2 February 1997

70 percent of Queensland community members agree with euthanasia law: study

Seventy percent of Queensland community members are in favour of laws which would permit active voluntary euthanasia, according to a University of Queensland study.

This compares with 33 percent of Queensland doctors also surveyed by the University team, in a study reported in this week's Australian Medical Journal.

The researchers conducted a random survey of 910 Queensland community members (486 responded).

In addition, 387 medical practitioners were randomly sampled from Commonwealth lists of general practitioners (GPs) in Brisbane and Wide Bay, and specialist Colleges in Brisbane. 259 (67 percent) responded (69 percent of GPs; 64 percent of specialists).

The study involved participants completing a 100-question survey, with follow-up of non-responders.

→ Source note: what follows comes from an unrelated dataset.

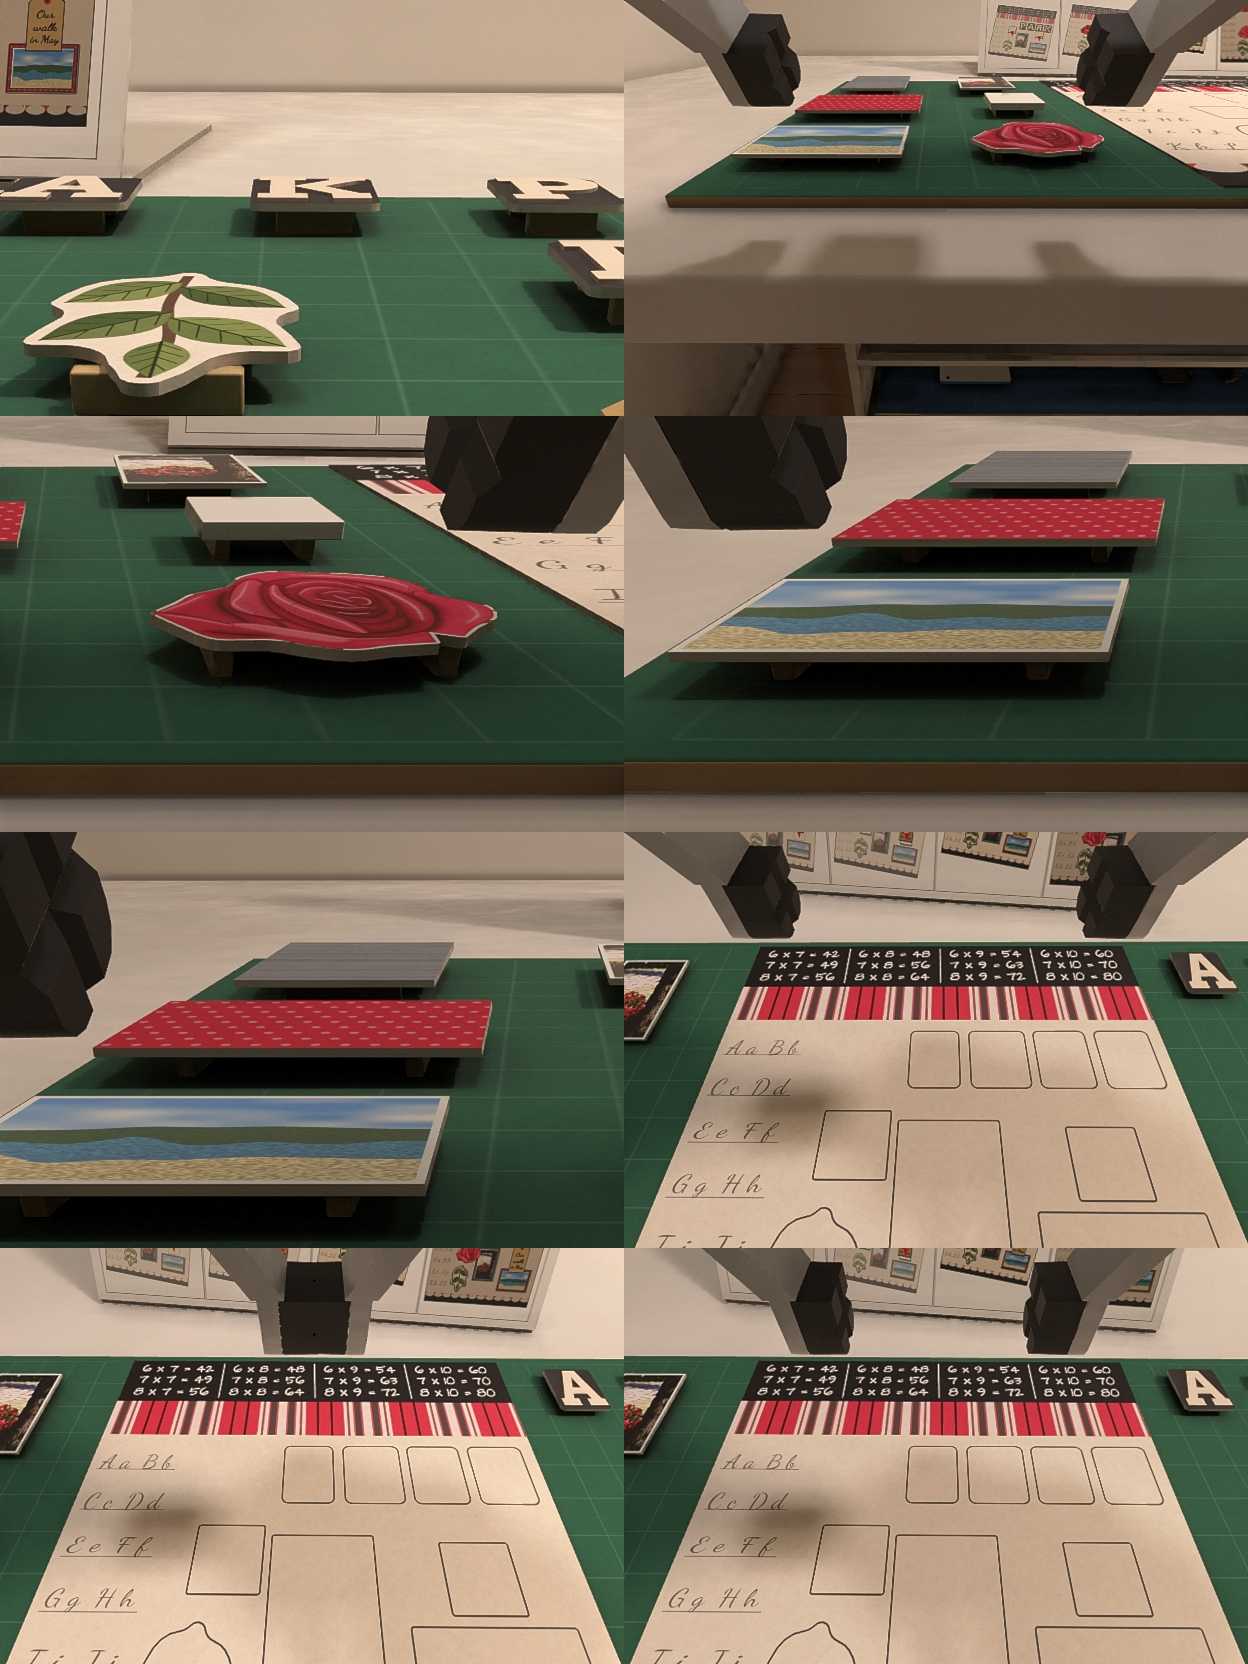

According to study leader and Director of the Healthy Ageing Research Unit within the Social and Preventive Medicine Department Dr Margaret Steinberg, the study aimed to explore the current attitudes and knowledge of the Queensland community and medical practitioners on end-of-life questions.

'This objective and rigorous survey of community and doctor opinions will inform the current debate on withdrawal of life support, physician-assisted suicide and euthanasia,' Dr Steinberg said.

'There are significant differences between community members and doctors on key issues relating to end-of-life decisions.

'The community perspective needs to be heard in the current legislative and political discussions and it is very important to try to understand why the community is saying what it is about current options and services at the end of life.'

Dr Steinberg said the study showed community members were more concerned about the loss of control or dignity, functional debility and being a burden.

'Doctors considered pain to be more important,' Dr Steinberg said.

Other University of Queensland researchers involved with the study were Anthropology and Sociology Department head Professor Jake Najman, Social and Preventive Medicine Department co-ordinator Colleen Cartwright and senior research assistant Sylvia MacDonald, and reader in statistics at the Australian Centre for International and Tropical Health and Nutrition Associate Professor Gail Williams.

The study was funded by the Federal Government's Research and Development Grants Advisory Committee.

Major study findings regarding end-of-life decisions were:

- 78 percent of community members and 54 percent of doctors thought that a doctor should comply with a patient's request to turn off a life support system;

- 70 percent of community members and 33 percent of doctors thought the law should allow active voluntary euthanasia;

- 65 percent of community members and 36 percent of doctors thought that a doctor should be allowed by law to assist a terminally ill person to die;

- 68 percent of doctors and 54 percent of community members thought people would still ask to have their life ended, even if pain were controlled;

- 79 percent of doctors and 75 percent of community members agreed that people would still ask for assistance to end their lives, even if optimal palliative care were freely available;

- general practitioners and specialists held similar views on euthanasia.

Major study findings regarding requests to doctors for assistance to end life were:

- 53 percent of doctors had been asked for assistance by patients to end their life;

- 43 percent of doctors had been asked by patients to administer something to end their life;

- 19 percent had been asked by a patient's family to end the patient's life;

- 52 percent of doctors did not agree that active voluntary euthanasia would undermine the basic trust between patients and care-giver.

The study also looked at the experience of palliative care - treatment that does not aim to cure someone but aims to keep them physically as comfortable and as pain-free as possible while also attending to their emotional, mental, social and spiritual needs.

Major findings were:

- 17 percent of doctors claimed to have specific training in palliative care and 78 percent had referred patients to a palliative care service;

- 17 percent of the community had a family member who had received palliative care.